Cloudy outlook is clearing for customer service

Customer expectations driving contact centres to the cloud, but protection of customer data is still a universal concern, finds new research.

The complex web of how we interact with the companies we buy from could be untangling, as a new survey from Aspect Software finds that more than three quarters (76 per cent) of contact centres in the UK intend to use at least one cloud-based service before the end of 2015.


According to Aspect's study, which surveyed* the opinions of senior customer service professionals with at least one contact centre site located within the UK, more than 2 in 5 contact centres (41 per cent) already use at least one application or tool based in the cloud. A further 35 per cent have plans to introduce at least one cloud service in the next 12 months.


37 per cent and 24 per cent of respondents respectively named scalability and flexibility as the single biggest benefits of using cloud services in the contact centre. The results parallel findings from the Cloud Industry Forum (CIF) earlier this year, in its report The Normalisation of Cloud in a Hybrid IT Market, which found that flexibility is cited by decision makers in all industries as the primary reason for adopting cloud services more often than any other (17 per cent), with scalability more frequently in the short list of all drivers (65 per cent).

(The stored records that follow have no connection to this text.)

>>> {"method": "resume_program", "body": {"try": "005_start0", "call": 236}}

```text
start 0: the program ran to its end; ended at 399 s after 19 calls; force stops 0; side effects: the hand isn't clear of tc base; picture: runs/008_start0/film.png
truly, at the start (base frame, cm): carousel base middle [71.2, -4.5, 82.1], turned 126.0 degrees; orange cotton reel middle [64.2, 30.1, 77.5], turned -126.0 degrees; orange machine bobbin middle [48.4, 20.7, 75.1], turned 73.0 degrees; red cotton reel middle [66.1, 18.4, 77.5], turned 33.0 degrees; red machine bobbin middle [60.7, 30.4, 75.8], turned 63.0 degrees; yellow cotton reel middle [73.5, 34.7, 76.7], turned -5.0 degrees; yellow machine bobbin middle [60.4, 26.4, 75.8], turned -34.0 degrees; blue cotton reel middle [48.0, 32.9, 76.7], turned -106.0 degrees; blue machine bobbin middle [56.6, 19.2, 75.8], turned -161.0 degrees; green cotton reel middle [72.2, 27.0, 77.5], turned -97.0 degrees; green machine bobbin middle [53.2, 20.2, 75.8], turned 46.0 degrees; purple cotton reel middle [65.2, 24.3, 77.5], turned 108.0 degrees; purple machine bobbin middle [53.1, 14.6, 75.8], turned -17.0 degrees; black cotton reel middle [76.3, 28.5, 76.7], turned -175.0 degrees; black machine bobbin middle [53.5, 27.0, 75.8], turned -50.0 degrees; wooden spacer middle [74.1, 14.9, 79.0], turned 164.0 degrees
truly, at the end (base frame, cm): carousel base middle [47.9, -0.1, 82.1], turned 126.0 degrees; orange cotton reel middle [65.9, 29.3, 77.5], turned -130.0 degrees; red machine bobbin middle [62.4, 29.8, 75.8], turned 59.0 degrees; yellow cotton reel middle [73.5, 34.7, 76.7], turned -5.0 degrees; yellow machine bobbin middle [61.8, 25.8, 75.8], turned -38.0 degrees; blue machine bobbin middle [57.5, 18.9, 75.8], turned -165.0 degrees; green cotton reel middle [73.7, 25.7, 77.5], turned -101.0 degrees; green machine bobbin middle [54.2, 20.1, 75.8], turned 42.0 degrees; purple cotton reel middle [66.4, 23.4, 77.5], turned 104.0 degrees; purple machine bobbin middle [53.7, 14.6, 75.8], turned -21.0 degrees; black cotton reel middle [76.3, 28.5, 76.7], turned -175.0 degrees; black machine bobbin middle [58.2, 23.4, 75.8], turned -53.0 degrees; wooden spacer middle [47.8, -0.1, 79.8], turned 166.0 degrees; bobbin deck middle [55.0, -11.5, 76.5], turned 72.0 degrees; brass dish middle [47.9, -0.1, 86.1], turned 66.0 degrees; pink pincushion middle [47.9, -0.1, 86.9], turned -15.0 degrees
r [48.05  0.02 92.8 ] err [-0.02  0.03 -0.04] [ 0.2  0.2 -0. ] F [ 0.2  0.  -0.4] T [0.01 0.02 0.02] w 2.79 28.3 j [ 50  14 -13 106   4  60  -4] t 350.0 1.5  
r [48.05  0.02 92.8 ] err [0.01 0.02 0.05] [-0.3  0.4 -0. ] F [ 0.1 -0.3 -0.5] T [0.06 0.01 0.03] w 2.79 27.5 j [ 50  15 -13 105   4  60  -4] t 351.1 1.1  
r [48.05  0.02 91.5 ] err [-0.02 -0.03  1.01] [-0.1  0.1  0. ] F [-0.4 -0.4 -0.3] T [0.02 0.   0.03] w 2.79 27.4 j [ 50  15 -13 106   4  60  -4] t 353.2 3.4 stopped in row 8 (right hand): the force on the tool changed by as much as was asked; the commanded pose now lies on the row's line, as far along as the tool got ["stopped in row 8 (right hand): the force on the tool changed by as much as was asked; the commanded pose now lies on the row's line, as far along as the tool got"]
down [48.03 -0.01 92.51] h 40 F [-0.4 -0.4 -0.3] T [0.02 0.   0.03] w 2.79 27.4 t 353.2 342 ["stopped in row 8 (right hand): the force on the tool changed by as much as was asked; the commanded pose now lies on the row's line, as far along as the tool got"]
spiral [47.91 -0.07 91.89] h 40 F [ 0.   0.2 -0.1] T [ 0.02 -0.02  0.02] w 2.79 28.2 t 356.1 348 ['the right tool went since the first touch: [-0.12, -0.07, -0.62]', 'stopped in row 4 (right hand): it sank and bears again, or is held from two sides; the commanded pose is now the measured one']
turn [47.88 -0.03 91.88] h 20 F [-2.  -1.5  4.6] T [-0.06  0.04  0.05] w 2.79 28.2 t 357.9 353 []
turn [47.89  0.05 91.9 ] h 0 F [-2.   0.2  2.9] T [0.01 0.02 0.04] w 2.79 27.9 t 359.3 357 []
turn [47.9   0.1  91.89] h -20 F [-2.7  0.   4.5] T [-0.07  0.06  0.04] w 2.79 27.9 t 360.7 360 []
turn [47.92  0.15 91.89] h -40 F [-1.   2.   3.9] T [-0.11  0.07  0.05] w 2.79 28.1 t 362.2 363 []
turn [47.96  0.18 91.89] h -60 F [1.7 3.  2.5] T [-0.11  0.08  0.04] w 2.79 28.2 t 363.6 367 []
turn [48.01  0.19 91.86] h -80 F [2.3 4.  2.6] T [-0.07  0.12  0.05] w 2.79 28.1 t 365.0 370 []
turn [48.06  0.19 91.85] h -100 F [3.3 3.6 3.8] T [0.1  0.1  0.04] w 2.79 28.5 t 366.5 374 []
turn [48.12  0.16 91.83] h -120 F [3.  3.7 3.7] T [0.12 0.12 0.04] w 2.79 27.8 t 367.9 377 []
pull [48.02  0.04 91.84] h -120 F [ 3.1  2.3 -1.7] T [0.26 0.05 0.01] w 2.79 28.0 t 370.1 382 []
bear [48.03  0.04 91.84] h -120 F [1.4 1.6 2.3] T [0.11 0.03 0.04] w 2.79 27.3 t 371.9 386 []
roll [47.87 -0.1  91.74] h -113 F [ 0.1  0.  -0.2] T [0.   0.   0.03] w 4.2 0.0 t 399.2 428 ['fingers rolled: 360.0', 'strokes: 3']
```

Keiron Dalton, Director of Cloud Solutions EA at Aspect, commented on the key findings: "The industry is historically slow with adopting cloud compared to many other market sectors. It is still behind the CIF’s average of 78 per cent current adoption rates of at least one cloud-based service. The customer service industry is over a barrel.


“Their life is in their pocket: the notion of ‘anywhere, any how, any time’ has always been threatening to take over customer service initiatives but now more so than ever. The industry is recognising the crucial need to embrace cloud computing’s flexibility and scalability to meet these sky-high expectations of a quick, satisfactory resolution, with – most importantly – 100 per cent consistency between channels, whether that’s on the phone to a live agent, or sending a quick tweet. Adapted from the retail technology model, this omni-channel strategy can only be harnessed via the cloud, but it’s the way the industry is moving, and very quickly,” added Dalton.
The survey also found that almost half of the respondents (47 per cent) felt that using cloud technology would definitely improve the customer perception of their brand, including appearing “forward thinking”. Asked if they felt that cloud adoption would make customer service “better”, 61 per cent agreed that it would; only four per cent felt it would hinder the customer experience in this way.


Customer Relationship Management (CRM), a strategic and technological facet of customer engagement, was cited as one of the “most pervasive” applications by CIF in terms of 2014 cloud adoption trends, however, concerns over putting the contact centre in the cloud echo those of other sectors, as security was the most often cited source for stopping its use. 37 per cent of customer service professionals claimed “security concerns” outright was the main roadblock, whereas adding the second biggest concern in “lack of trust in the cloud”, and a fear of customer data leaving on-premises systems brings data protection concerns to over half of respondents, at 55 per cent.